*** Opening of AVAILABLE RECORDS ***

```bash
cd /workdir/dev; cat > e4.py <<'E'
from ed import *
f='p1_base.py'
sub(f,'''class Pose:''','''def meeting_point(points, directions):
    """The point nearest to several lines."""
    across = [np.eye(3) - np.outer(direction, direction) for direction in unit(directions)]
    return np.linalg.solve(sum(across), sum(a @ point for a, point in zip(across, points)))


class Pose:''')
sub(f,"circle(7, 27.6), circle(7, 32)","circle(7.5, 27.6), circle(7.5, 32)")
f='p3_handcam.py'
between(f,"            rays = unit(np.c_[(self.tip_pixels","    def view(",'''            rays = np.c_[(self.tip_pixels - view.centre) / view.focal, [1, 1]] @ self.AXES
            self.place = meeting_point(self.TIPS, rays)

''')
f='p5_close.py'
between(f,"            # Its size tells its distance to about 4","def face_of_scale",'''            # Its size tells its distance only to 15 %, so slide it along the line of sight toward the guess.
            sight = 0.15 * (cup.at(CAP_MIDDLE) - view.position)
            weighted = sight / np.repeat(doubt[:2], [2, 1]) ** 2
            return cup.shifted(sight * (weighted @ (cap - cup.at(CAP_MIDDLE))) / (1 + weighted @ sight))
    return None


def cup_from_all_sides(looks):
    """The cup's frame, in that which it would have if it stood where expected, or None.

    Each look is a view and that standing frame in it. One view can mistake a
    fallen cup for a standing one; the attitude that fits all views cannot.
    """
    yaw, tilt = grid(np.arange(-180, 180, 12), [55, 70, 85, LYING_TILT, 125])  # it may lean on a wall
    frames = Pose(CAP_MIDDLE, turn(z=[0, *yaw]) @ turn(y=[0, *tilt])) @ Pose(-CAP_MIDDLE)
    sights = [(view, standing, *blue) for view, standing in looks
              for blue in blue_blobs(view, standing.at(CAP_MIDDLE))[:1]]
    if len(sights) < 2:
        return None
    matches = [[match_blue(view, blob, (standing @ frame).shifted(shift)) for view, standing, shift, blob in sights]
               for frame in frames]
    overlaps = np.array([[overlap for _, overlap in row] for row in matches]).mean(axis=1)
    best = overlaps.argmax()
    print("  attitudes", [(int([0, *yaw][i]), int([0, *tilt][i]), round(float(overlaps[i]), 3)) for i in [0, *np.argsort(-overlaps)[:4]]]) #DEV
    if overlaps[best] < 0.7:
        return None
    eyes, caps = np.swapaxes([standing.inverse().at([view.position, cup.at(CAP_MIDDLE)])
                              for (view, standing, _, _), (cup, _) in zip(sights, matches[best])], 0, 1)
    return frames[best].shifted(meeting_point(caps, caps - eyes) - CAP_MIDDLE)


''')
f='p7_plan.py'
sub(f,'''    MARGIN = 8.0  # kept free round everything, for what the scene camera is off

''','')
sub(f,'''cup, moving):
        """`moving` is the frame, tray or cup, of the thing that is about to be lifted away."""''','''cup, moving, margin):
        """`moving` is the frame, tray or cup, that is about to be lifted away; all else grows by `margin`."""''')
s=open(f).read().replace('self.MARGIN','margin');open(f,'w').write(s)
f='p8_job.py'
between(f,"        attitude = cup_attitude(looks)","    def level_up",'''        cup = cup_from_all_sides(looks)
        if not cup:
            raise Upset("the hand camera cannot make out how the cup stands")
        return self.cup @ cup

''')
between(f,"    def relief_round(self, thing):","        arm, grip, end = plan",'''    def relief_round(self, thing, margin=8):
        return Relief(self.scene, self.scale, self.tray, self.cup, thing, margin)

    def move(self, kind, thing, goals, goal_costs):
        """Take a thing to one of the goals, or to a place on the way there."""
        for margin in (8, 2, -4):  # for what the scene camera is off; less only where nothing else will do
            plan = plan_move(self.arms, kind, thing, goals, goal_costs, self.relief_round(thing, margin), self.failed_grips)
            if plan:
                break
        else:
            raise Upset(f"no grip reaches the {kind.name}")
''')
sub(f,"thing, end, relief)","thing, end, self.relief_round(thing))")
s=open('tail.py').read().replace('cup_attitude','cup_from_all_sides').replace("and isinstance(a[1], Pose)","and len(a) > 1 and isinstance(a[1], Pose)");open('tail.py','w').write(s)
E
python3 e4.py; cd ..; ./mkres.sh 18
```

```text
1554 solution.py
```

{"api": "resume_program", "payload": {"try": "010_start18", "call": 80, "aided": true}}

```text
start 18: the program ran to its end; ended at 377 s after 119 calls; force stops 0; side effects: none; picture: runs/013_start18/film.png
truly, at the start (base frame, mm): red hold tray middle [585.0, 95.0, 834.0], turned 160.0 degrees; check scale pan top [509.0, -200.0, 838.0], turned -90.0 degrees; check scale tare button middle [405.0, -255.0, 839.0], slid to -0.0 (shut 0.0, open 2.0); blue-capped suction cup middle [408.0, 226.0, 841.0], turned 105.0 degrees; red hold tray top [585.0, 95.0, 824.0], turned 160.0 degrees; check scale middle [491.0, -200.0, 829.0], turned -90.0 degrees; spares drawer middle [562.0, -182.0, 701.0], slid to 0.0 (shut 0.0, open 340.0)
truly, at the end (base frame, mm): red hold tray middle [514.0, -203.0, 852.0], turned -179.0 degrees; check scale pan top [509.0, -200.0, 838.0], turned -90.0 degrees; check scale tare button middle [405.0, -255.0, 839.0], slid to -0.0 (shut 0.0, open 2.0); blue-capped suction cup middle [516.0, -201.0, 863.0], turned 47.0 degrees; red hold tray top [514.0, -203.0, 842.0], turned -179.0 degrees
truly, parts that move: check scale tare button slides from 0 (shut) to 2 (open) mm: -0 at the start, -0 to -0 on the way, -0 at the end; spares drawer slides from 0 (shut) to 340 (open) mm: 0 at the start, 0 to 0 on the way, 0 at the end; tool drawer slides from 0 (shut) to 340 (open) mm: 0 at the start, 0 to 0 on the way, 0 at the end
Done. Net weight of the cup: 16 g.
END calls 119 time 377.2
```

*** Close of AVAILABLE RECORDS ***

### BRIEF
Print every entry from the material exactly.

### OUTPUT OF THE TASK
```bash
cd /workdir/dev; cat > e4.py <<'E'
from ed import *
f='p1_base.py'
sub(f,'''class Pose:''','''def meeting_point(points, directions):
    """The point nearest to several lines."""
    across = [np.eye(3) - np.outer(direction, direction) for direction in unit(directions)]
    return np.linalg.solve(sum(across), sum(a @ point for a, point in zip(across, points)))


class Pose:''')
sub(f,"circle(7, 27.6), circle(7, 32)","circle(7.5, 27.6), circle(7.5, 32)")
f='p3_handcam.py'
between(f,"            rays = unit(np.c_[(self.tip_pixels","    def view(",'''            rays = np.c_[(self.tip_pixels - view.centre) / view.focal, [1, 1]] @ self.AXES
            self.place = meeting_point(self.TIPS, rays)

''')
f='p5_close.py'
between(f,"            # Its size tells its distance to about 4","def face_of_scale",'''            # Its size tells its distance only to 15 %, so slide it along the line of sight toward the guess.
            sight = 0.15 * (cup.at(CAP_MIDDLE) - view.position)
            weighted = sight / np.repeat(doubt[:2], [2, 1]) ** 2
            return cup.shifted(sight * (weighted @ (cap - cup.at(CAP_MIDDLE))) / (1 + weighted @ sight))
    return None


def cup_from_all_sides(looks):
    """The cup's frame, in that which it would have if it stood where expected, or None.

    Each look is a view and that standing frame in it. One view can mistake a
    fallen cup for a standing one; the attitude that fits all views cannot.
    """
    yaw, tilt = grid(np.arange(-180, 180, 12), [55, 70, 85, LYING_TILT, 125])  # it may lean on a wall
    frames = Pose(CAP_MIDDLE, turn(z=[0, *yaw]) @ turn(y=[0, *tilt])) @ Pose(-CAP_MIDDLE)
    sights = [(view, standing, *blue) for view, standing in looks
              for blue in blue_blobs(view, standing.at(CAP_MIDDLE))[:1]]
    if len(sights) < 2:
        return None
    matches = [[match_blue(view, blob, (standing @ frame).shifted(shift)) for view, standing, shift, blob in sights]
               for frame in frames]
    overlaps = np.array([[overlap for _, overlap in row] for row in matches]).mean(axis=1)
    best = overlaps.argmax()
    print("  attitudes", [(int([0, *yaw][i]), int([0, *tilt][i]), round(float(overlaps[i]), 3)) for i in [0, *np.argsort(-overlaps)[:4]]]) #DEV
    if overlaps[best] < 0.7:
        return None
    eyes, caps = np.swapaxes([standing.inverse().at([view.position, cup.at(CAP_MIDDLE)])
                              for (view, standing, _, _), (cup, _) in zip(sights, matches[best])], 0, 1)
    return frames[best].shifted(meeting_point(caps, caps - eyes) - CAP_MIDDLE)


''')
f='p7_plan.py'
sub(f,'''    MARGIN = 8.0  # kept free round everything, for what the scene camera is off

''','')
sub(f,'''cup, moving):
        """`moving` is the frame, tray or cup, of the thing that is about to be lifted away."""''','''cup, moving, margin):
        """`moving` is the frame, tray or cup, that is about to be lifted away; all else grows by `margin`."""''')
s=open(f).read().replace('self.MARGIN','margin');open(f,'w').write(s)
f='p8_job.py'
between(f,"        attitude = cup_attitude(looks)","    def level_up",'''        cup = cup_from_all_sides(looks)
        if not cup:
            raise Upset("the hand camera cannot make out how the cup stands")
        return self.cup @ cup

''')
between(f,"    def relief_round(self, thing):","        arm, grip, end = plan",'''    def relief_round(self, thing, margin=8):
        return Relief(self.scene, self.scale, self.tray, self.cup, thing, margin)

    def move(self, kind, thing, goals, goal_costs):
        """Take a thing to one of the goals, or to a place on the way there."""
        for margin in (8, 2, -4):  # for what the scene camera is off; less only where nothing else will do
            plan = plan_move(self.arms, kind, thing, goals, goal_costs, self.relief_round(thing, margin), self.failed_grips)
            if plan:
                break
        else:
            raise Upset(f"no grip reaches the {kind.name}")
''')
sub(f,"thing, end, relief)","thing, end, self.relief_round(thing))")
s=open('tail.py').read().replace('cup_attitude','cup_from_all_sides').replace("and isinstance(a[1], Pose)","and len(a) > 1 and isinstance(a[1], Pose)");open('tail.py','w').write(s)
E
python3 e4.py; cd ..; ./mkres.sh 18
```

```text
1554 solution.py
```

{"api": "resume_program", "payload": {"try": "010_start18", "call": 80, "aided": true}}

```text
start 18: the program ran to its end; ended at 377 s after 119 calls; force stops 0; side effects: none; picture: runs/013_start18/film.png
truly, at the start (base frame, mm): red hold tray middle [585.0, 95.0, 834.0], turned 160.0 degrees; check scale pan top [509.0, -200.0, 838.0], turned -90.0 degrees; check scale tare button middle [405.0, -255.0, 839.0], slid to -0.0 (shut 0.0, open 2.0); blue-capped suction cup middle [408.0, 226.0, 841.0], turned 105.0 degrees; red hold tray top [585.0, 95.0, 824.0], turned 160.0 degrees; check scale middle [491.0, -200.0, 829.0], turned -90.0 degrees; spares drawer middle [562.0, -182.0, 701.0], slid to 0.0 (shut 0.0, open 340.0)
truly, at the end (base frame, mm): red hold tray middle [514.0, -203.0, 852.0], turned -179.0 degrees; check scale pan top [509.0, -200.0, 838.0], turned -90.0 degrees; check scale tare button middle [405.0, -255.0, 839.0], slid to -0.0 (shut 0.0, open 2.0); blue-capped suction cup middle [516.0, -201.0, 863.0], turned 47.0 degrees; red hold tray top [514.0, -203.0, 842.0], turned -179.0 degrees
truly, parts that move: check scale tare button slides from 0 (shut) to 2 (open) mm: -0 at the start, -0 to -0 on the way, -0 at the end; spares drawer slides from 0 (shut) to 340 (open) mm: 0 at the start, 0 to 0 on the way, 0 at the end; tool drawer slides from 0 (shut) to 340 (open) mm: 0 at the start, 0 to 0 on the way, 0 at the end
Done. Net weight of the cup: 16 g.
END calls 119 time 377.2
```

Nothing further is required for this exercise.